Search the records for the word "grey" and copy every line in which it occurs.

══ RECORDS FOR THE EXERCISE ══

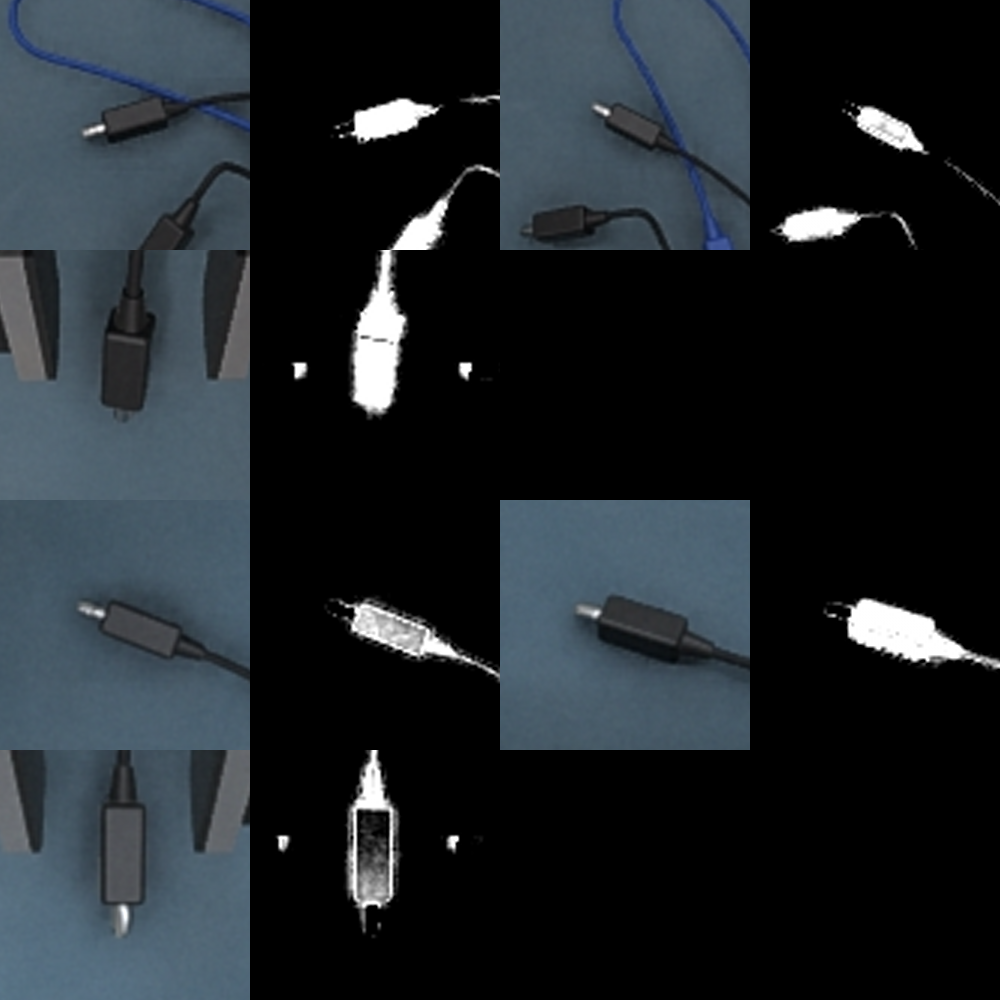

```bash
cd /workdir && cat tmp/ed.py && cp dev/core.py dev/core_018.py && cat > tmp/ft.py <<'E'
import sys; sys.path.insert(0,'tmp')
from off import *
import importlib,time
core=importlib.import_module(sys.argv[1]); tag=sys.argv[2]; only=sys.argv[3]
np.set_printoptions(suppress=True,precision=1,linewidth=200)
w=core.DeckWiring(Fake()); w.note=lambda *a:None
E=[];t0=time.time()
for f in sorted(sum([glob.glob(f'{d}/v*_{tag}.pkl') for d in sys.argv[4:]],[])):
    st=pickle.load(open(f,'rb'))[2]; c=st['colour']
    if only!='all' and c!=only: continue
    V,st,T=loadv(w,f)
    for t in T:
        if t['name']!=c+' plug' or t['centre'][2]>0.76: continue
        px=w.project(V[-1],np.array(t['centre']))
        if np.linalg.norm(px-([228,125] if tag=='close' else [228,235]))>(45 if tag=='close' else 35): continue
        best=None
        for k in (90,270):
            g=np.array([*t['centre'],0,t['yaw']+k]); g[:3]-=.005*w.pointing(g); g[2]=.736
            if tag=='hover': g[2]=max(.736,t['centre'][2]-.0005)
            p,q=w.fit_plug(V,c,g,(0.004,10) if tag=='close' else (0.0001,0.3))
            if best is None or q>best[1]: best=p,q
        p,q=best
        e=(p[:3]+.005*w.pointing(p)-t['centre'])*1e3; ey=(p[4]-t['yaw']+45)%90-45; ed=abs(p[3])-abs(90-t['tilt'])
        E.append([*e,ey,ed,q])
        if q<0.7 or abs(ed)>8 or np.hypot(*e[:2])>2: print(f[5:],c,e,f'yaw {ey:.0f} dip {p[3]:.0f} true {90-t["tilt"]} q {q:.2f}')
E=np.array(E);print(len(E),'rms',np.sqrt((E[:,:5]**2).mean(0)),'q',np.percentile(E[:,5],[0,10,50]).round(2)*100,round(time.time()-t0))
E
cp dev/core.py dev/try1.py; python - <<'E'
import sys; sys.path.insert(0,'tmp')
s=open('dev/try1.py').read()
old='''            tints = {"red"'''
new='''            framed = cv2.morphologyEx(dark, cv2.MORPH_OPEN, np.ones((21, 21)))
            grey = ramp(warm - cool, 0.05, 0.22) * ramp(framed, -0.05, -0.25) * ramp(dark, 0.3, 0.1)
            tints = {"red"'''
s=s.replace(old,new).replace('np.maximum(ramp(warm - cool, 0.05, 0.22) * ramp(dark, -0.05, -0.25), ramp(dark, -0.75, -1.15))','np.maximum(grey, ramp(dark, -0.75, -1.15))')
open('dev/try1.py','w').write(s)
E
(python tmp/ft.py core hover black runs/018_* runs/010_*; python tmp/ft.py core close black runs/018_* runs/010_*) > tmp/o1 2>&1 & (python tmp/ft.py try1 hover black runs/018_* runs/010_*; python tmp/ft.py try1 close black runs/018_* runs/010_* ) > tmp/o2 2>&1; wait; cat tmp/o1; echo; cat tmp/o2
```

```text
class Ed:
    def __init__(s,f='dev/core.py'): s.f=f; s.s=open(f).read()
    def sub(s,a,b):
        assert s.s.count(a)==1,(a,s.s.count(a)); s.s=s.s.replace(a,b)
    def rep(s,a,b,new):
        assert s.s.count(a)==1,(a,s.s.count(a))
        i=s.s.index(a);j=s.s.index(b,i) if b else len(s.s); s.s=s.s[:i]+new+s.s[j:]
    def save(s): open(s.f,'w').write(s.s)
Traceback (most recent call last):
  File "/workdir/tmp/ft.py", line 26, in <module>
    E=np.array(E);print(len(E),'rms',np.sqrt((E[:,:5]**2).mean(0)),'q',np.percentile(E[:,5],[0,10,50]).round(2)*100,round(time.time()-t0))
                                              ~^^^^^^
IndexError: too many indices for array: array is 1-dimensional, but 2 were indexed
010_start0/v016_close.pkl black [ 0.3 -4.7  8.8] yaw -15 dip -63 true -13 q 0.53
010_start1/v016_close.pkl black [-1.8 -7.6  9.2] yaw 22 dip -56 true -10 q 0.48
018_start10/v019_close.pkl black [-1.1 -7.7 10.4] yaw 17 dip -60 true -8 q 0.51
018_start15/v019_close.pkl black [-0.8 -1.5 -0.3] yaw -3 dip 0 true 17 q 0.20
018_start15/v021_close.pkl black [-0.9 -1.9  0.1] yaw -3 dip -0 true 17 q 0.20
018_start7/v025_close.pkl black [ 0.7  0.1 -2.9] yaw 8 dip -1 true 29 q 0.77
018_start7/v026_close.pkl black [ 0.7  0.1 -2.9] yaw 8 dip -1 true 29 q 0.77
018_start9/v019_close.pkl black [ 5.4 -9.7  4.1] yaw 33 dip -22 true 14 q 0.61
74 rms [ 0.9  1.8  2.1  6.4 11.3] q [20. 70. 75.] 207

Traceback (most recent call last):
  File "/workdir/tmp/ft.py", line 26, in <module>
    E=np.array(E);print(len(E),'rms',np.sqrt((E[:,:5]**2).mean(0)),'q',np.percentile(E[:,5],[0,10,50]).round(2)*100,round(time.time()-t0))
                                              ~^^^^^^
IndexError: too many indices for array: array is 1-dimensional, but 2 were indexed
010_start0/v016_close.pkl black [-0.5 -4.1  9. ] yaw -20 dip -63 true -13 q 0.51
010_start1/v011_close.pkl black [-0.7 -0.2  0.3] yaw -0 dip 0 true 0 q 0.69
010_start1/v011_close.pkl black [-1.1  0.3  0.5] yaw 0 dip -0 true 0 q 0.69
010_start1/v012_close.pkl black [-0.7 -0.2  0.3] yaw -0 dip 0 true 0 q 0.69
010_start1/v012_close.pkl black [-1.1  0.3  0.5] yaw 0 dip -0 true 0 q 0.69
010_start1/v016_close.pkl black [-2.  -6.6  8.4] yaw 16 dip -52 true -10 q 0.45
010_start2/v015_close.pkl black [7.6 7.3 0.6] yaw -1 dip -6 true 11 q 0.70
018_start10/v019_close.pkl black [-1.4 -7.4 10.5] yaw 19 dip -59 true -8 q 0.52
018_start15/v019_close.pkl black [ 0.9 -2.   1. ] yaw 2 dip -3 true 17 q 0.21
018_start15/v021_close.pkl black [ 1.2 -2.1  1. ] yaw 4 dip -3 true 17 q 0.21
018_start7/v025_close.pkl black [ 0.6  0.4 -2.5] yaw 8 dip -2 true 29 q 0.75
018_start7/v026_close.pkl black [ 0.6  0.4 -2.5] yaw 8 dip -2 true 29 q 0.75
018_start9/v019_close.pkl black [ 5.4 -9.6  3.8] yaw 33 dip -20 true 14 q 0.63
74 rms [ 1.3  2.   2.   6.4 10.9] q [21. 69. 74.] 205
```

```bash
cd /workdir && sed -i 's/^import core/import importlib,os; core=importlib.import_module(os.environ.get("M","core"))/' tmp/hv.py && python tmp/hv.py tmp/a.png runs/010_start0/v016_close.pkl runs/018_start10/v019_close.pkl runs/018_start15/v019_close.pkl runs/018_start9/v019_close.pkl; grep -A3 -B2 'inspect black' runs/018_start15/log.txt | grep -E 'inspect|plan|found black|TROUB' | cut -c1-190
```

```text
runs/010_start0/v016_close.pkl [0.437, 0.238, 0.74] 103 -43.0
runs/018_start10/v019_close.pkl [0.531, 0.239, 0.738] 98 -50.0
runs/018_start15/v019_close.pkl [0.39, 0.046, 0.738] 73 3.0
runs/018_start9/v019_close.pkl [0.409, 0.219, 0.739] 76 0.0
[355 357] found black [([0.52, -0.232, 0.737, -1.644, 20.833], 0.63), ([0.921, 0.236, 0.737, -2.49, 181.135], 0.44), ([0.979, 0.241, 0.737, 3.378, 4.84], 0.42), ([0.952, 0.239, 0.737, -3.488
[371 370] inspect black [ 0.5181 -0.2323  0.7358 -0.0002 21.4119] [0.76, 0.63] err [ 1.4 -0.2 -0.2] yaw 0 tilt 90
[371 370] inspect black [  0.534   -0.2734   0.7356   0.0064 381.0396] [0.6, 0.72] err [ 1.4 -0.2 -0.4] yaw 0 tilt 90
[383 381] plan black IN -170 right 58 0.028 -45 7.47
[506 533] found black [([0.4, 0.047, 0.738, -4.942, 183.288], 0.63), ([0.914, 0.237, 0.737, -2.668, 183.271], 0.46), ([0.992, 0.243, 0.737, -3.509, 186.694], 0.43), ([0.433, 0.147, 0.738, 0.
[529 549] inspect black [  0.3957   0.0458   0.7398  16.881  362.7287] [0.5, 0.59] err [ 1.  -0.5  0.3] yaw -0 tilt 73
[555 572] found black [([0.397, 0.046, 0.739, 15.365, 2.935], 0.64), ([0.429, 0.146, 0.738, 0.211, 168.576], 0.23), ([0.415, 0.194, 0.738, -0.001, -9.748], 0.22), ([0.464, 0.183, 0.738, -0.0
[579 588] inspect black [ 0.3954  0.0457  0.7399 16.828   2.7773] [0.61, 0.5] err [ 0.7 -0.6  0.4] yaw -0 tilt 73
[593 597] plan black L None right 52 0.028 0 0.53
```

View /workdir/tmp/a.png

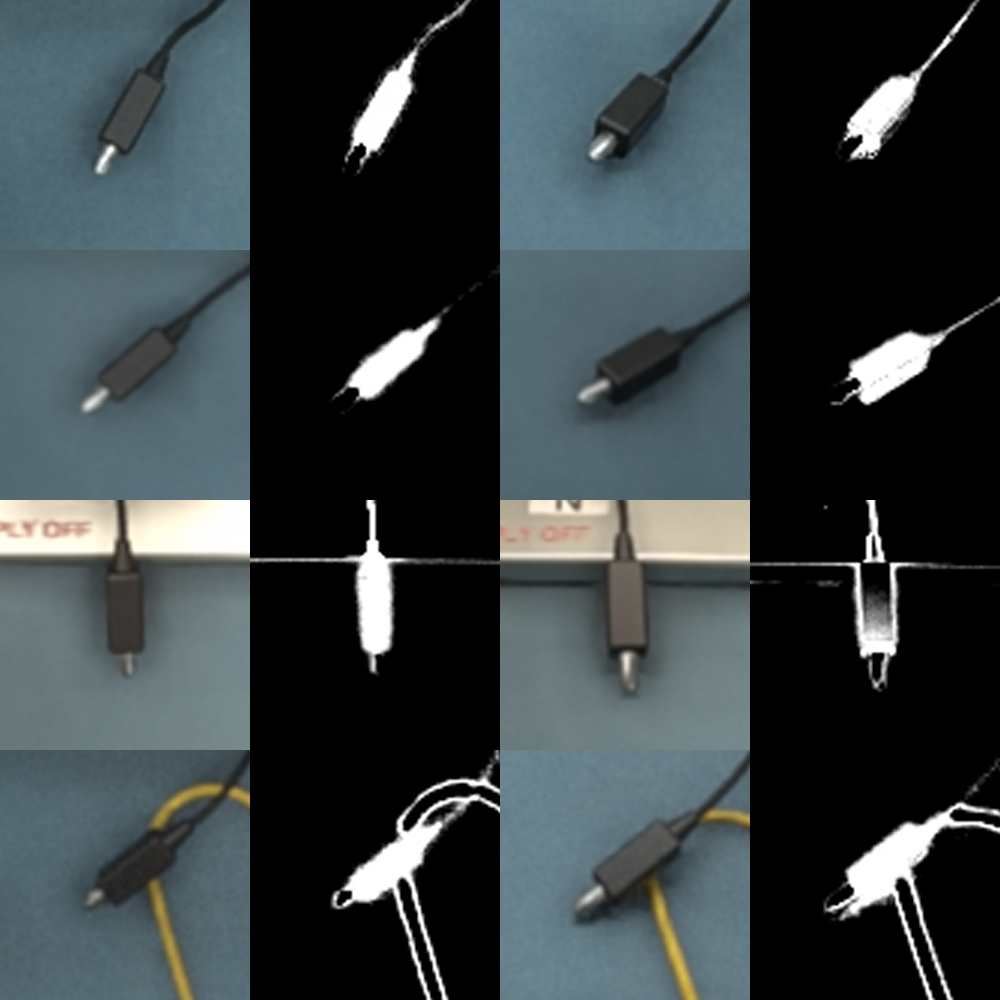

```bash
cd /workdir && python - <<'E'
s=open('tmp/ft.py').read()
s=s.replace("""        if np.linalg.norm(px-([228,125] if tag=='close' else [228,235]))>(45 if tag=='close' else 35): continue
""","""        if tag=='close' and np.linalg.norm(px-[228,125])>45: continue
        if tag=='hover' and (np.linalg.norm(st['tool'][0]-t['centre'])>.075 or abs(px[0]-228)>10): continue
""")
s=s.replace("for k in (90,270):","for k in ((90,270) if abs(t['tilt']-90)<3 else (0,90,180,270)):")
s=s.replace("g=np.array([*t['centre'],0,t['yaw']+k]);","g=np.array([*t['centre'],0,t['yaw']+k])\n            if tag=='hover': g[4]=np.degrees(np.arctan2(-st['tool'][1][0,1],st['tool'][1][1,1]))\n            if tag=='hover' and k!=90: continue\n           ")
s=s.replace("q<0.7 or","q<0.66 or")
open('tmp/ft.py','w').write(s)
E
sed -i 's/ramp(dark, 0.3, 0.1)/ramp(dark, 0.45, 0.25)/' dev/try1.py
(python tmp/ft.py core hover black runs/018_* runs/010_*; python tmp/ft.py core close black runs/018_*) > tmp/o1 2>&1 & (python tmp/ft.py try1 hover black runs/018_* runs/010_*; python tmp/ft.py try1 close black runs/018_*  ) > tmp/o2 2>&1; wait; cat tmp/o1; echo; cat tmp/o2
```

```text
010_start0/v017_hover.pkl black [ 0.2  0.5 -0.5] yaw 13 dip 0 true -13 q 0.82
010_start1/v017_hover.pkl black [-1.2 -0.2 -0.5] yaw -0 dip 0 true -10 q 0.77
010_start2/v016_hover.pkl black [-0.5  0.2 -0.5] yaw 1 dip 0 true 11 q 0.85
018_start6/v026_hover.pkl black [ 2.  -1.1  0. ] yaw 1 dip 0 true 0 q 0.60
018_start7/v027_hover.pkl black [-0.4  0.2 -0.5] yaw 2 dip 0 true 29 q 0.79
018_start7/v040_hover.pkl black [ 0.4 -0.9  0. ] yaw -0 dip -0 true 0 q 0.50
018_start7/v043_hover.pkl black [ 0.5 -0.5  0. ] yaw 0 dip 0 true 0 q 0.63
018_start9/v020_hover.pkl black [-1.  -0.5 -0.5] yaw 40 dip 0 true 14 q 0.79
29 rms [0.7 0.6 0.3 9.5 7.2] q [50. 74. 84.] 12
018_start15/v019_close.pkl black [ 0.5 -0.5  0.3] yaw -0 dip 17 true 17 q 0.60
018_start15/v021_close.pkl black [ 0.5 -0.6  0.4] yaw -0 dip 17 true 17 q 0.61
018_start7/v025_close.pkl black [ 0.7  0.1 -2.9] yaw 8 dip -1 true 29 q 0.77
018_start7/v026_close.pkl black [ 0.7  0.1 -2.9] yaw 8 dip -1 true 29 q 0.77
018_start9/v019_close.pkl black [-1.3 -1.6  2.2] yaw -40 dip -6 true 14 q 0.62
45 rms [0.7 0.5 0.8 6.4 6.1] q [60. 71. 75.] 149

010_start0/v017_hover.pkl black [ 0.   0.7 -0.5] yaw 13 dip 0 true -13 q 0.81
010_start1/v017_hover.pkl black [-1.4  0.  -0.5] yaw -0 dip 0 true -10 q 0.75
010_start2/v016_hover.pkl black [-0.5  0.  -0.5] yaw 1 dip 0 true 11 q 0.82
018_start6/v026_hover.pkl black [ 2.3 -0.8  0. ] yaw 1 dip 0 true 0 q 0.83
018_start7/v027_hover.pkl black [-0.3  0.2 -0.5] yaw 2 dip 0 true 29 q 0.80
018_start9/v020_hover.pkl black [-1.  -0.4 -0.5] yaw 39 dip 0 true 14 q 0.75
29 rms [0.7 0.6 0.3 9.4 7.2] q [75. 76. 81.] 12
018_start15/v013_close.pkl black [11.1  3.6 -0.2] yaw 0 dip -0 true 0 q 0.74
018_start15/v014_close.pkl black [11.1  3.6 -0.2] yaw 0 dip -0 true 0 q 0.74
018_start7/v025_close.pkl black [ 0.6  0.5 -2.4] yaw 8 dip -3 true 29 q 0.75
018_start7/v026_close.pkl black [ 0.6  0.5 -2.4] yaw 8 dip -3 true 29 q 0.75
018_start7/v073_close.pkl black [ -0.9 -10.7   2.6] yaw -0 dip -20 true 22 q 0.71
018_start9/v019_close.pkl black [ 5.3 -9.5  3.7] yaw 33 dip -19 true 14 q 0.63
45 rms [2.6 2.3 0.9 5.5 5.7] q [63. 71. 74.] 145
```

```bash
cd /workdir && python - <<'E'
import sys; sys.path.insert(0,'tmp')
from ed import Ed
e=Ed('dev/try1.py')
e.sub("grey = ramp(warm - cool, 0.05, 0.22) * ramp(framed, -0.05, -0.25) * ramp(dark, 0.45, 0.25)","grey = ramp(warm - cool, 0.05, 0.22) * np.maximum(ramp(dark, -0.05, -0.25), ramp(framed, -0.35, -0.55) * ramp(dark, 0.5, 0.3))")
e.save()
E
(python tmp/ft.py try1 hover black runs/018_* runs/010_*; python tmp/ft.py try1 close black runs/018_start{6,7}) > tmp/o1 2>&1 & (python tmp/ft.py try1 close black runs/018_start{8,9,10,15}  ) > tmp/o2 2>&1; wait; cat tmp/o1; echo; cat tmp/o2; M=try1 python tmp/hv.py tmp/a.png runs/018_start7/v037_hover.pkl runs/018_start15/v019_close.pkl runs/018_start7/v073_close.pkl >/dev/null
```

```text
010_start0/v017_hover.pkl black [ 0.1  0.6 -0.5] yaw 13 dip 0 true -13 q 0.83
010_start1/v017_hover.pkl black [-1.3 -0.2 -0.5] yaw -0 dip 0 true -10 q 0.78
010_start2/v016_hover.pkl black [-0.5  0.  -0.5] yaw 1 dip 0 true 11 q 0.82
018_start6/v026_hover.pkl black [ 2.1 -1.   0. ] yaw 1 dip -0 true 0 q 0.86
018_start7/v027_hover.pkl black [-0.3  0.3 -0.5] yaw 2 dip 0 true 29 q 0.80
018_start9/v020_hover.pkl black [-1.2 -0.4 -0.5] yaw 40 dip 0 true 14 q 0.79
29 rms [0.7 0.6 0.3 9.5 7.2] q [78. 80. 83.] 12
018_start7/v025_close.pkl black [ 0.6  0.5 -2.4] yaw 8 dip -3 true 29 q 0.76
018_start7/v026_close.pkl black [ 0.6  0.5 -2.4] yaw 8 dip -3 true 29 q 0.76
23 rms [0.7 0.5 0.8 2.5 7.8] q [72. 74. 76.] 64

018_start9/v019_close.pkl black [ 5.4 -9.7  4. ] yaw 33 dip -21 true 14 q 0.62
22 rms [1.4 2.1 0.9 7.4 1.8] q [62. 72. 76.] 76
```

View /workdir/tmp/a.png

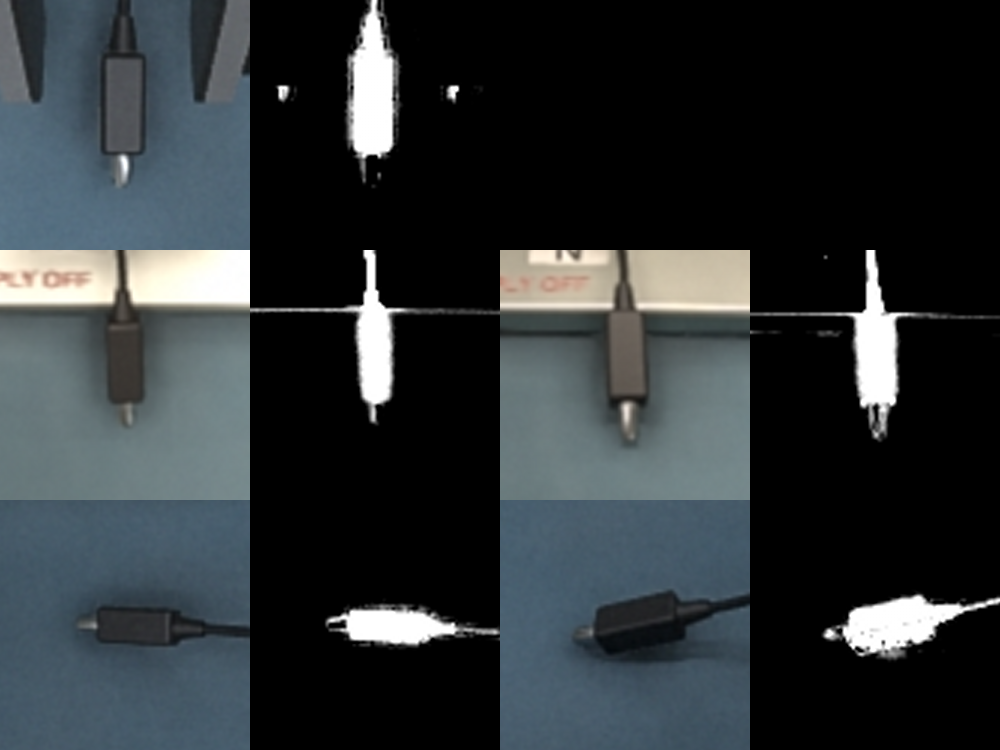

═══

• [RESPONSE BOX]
            grey = ramp(warm - cool, 0.05, 0.22) * ramp(framed, -0.05, -0.25) * ramp(dark, 0.3, 0.1)
s=s.replace(old,new).replace('np.maximum(ramp(warm - cool, 0.05, 0.22) * ramp(dark, -0.05, -0.25), ramp(dark, -0.75, -1.15))','np.maximum(grey, ramp(dark, -0.75, -1.15))')
e.sub("grey = ramp(warm - cool, 0.05, 0.22) * ramp(framed, -0.05, -0.25) * ramp(dark, 0.45, 0.25)","grey = ramp(warm - cool, 0.05, 0.22) * np.maximum(ramp(dark, -0.05, -0.25), ramp(framed, -0.35, -0.55) * ramp(dark, 0.5, 0.3))")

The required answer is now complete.